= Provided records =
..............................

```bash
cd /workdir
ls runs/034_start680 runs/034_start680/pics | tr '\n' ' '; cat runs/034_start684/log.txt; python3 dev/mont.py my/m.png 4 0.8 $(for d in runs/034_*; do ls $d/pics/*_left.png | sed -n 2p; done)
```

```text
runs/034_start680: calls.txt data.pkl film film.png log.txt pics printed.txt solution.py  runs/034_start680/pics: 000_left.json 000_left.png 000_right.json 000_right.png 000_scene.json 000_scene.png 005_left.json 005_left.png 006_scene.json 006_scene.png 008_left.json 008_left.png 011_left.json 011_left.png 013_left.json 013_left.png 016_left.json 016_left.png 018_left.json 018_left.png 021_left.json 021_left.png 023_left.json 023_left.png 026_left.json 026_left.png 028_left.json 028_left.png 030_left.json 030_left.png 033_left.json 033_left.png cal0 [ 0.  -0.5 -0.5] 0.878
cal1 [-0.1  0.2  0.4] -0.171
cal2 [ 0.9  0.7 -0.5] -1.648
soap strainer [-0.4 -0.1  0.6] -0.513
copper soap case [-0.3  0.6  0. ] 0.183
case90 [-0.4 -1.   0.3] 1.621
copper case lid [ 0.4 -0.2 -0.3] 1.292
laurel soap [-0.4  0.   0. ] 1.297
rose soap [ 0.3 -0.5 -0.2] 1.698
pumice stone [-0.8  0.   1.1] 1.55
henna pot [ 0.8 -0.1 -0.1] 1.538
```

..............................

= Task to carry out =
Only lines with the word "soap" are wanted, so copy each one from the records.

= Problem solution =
soap strainer [-0.4 -0.1  0.6] -0.513
copper soap case [-0.3  0.6  0. ] 0.183
laurel soap [-0.4  0.   0. ] 1.297
rose soap [ 0.3 -0.5 -0.2] 1.698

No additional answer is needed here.